Techniques for extrinsic sensor calibration using mobile device
Techniques are described for calibrating a coordinate frame of a remote sensing sensor of a perception system of a machine with respect to a coordinate frame of the machine. An application of a mobile device, such as a smartphone, a tablet computing device, or a laptop, or a web service detects a visual fiducial tag and a feature of the machine in an image by using an optical sensor of a digital camera system. The fiducial tag detection provides the coordinate transformation between the mobile device and a housing of the remote sensing sensor, e.g., radar sensor, lidar sensor, sonar sensor, or camera. Detecting a feature of the machine, e.g., a traction component such as a wheel or track, a brake light, a headlight, a turn signal, or a logo, provided constraints for the transformation between the device and machine.
1 . A computer-implemented method for calibrating a perception system of a machine, the method comprising:
detecting, using an optical sensor of a digital camera system, a first fiducial tag coupled with a remote sensing sensor, wherein the remote sensing sensor is coupled with a machine frame of the machine;
detecting, using the optical sensor, a feature of the machine;
determining, using the first fiducial tag, a first coordinate transformation between the optical sensor and the remote sensing sensor;
determining, using the feature, a second coordinate transformation between the optical sensor and the machine frame;
determining, using the first coordinate transformation and the second coordinate transformation, a third coordinate transformation between the remote sensing sensor and the machine frame; and
calibrating, using the third coordinate transformation, the perception system of the machine.
2 . The computer-implemented method of claim 1 , wherein the feature includes a traction component, a brake light, a headlight, a turn signal, or a logo.
3 . The computer-implemented method of claim 1 , wherein the digital camera system is part of a mobile device.
4 . The computer-implemented method of claim 3 , wherein detecting, using the optical sensor of the digital camera system, the first fiducial tag mounted on the remote sensing sensor includes:
detecting, from an image generated by the digital camera system, the first fiducial tag and the feature.
5 . The computer-implemented method of claim 1 , comprising:
displaying, on a user interface, a model of the machine; and
receiving, as user input to the user interface, a selection of the model of the machine.
6 . The computer-implemented method of claim 1 , comprising:
displaying, on a user interface, an outline; and
detecting that the machine is positioned within the outline.
7 . The computer-implemented method of claim 6 , wherein detecting, using the optical sensor, the feature of the machine includes:
detecting, using the optical sensor, the feature of the machine when the machine is positioned within the outline without extending beyond the outline.
8 . The computer-implemented method of claim 1 , comprising:
receiving, as user input to the user interface, a location on the user interface of the feature of the machine.

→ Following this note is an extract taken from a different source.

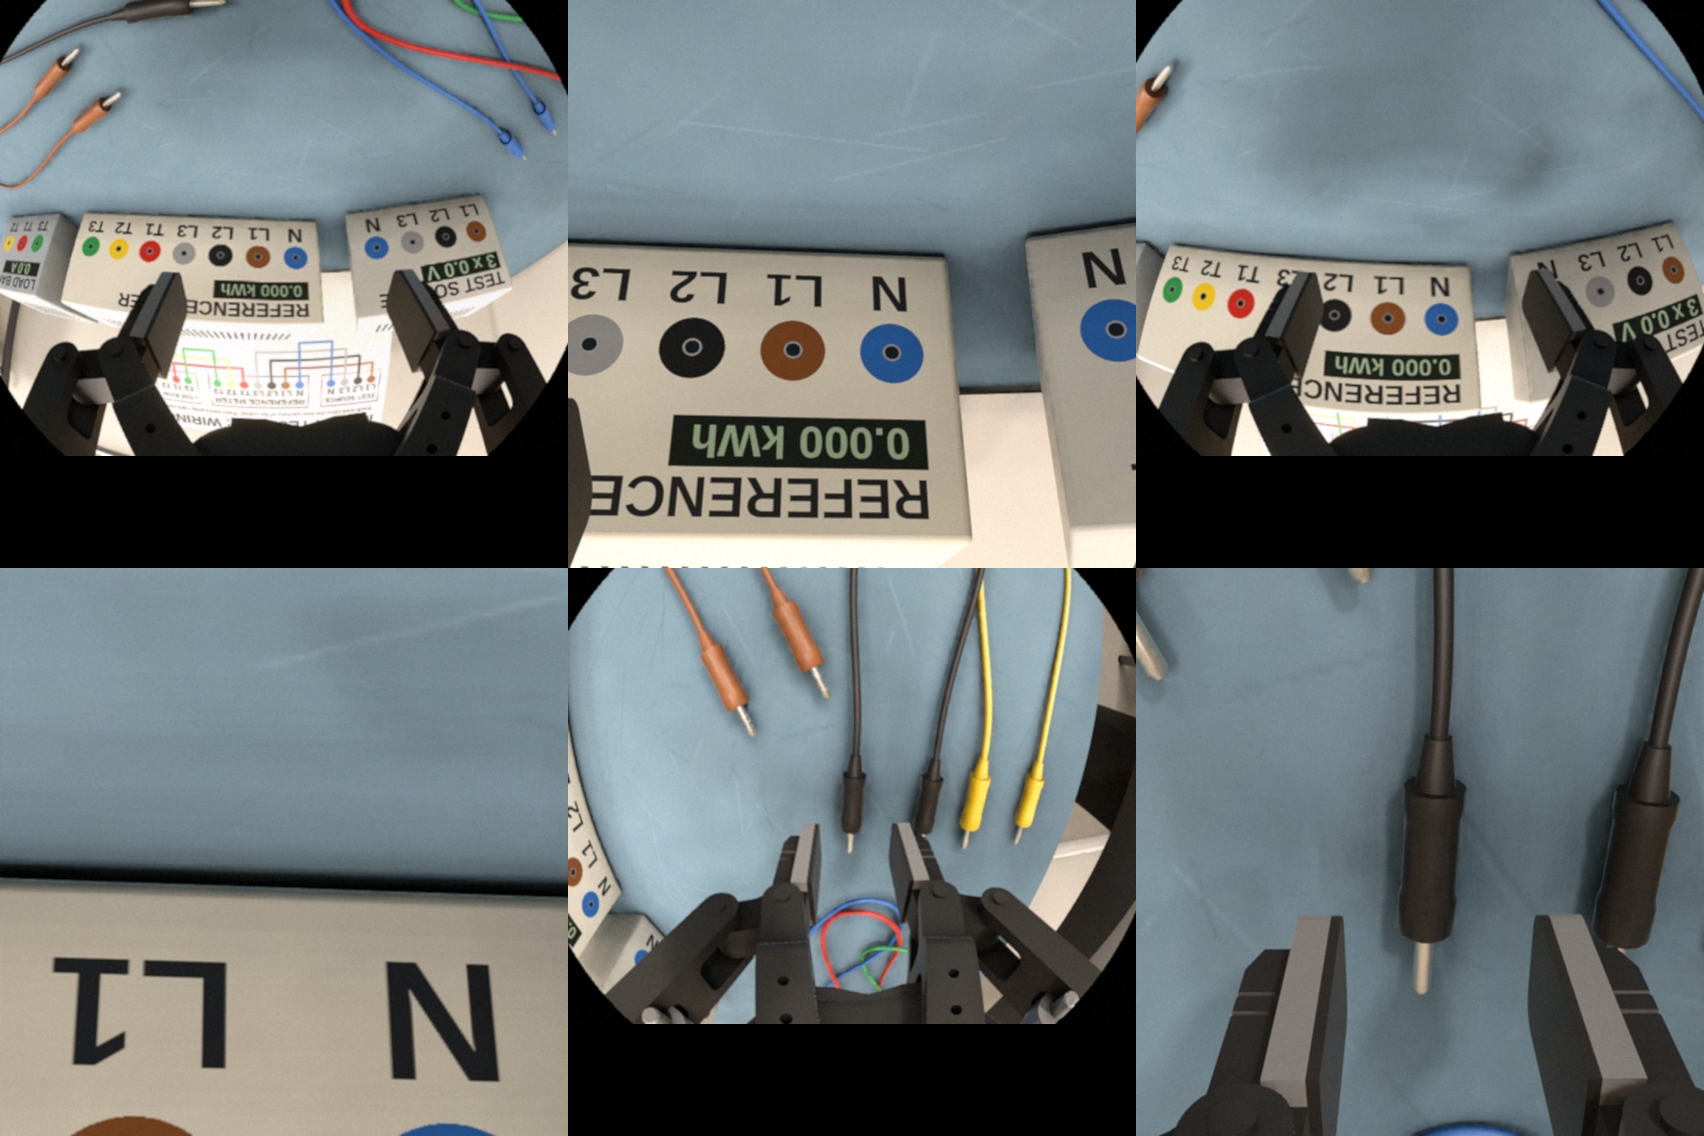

9 . The computer-implemented method of claim 1 , wherein the first coordinate transformation includes a transform between the first fiducial tag and the remote sensing sensor.
10 . A computer-implemented method for calibrating a perception system of a machine, the method comprising:
detecting, using a first image generated by an optical sensor of a digital camera system, a first fiducial tag coupled with a remote sensing sensor and a second fiducial tag mounted on a machine frame of the machine, wherein the remote sensing sensor is coupled with the machine frame;
detecting, using a second image generated by the optical sensor of the digital camera system, the second fiducial tag and a feature of the machine;
determining, using the first fiducial tag and the second fiducial tag, a first coordinate transformation between the optical sensor and the remote sensing sensor;
determining, using the second fiducial tag and the feature, a second coordinate transformation between the optical sensor and the machine frame;
determining, using the first coordinate transformation and the second coordinate transformation, a third coordinate transformation between the remote sensing sensor and the machine frame; and
calibrating, using the third coordinate transformation, the perception system of the machine.
11 . The computer-implemented method of claim 10 , wherein the feature includes a traction component, a brake light, a headlight, a turn signal, or a logo.
12 . The computer-implemented method of claim 10 , wherein the digital camera system is part of a mobile device.
13 . The computer-implemented method of claim 12 , comprising:
displaying, on a user interface, a model of the machine; and
receiving, as user input to the mobile device, a selection of the model of the machine.
14 . The computer-implemented method of claim 10 , comprising:
receiving, as user input to the user interface, a location on the user interface of the feature of the machine.
15 . The computer-implemented method of claim 10 , comprising:
displaying, on a user interface, an outline; and
detecting that the machine is positioned within the outline.